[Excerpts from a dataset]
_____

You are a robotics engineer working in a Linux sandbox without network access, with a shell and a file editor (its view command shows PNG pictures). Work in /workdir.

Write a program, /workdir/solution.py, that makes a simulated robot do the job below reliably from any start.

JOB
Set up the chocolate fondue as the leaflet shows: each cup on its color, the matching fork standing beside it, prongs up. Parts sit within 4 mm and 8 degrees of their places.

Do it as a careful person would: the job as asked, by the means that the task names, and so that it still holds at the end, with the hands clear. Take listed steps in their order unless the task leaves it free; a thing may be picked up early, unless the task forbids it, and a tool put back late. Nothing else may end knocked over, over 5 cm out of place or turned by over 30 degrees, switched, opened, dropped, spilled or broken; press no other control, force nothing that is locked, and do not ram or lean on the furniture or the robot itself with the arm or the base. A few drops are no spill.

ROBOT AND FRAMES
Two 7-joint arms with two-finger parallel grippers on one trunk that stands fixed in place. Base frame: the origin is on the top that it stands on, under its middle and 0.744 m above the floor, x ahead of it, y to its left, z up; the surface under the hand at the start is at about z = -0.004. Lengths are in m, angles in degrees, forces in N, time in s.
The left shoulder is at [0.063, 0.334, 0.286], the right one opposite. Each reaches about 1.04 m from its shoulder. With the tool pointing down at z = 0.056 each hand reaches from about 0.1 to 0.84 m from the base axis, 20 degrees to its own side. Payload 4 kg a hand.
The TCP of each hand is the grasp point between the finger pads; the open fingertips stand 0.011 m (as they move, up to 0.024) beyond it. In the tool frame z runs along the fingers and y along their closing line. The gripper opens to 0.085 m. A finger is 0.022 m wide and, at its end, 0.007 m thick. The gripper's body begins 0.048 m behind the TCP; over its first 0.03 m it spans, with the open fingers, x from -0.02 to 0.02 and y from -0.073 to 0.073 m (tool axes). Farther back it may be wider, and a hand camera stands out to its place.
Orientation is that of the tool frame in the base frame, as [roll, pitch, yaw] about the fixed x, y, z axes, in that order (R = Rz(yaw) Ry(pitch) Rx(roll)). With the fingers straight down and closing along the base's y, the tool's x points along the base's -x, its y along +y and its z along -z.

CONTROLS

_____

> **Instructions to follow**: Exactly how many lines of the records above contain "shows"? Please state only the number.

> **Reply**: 2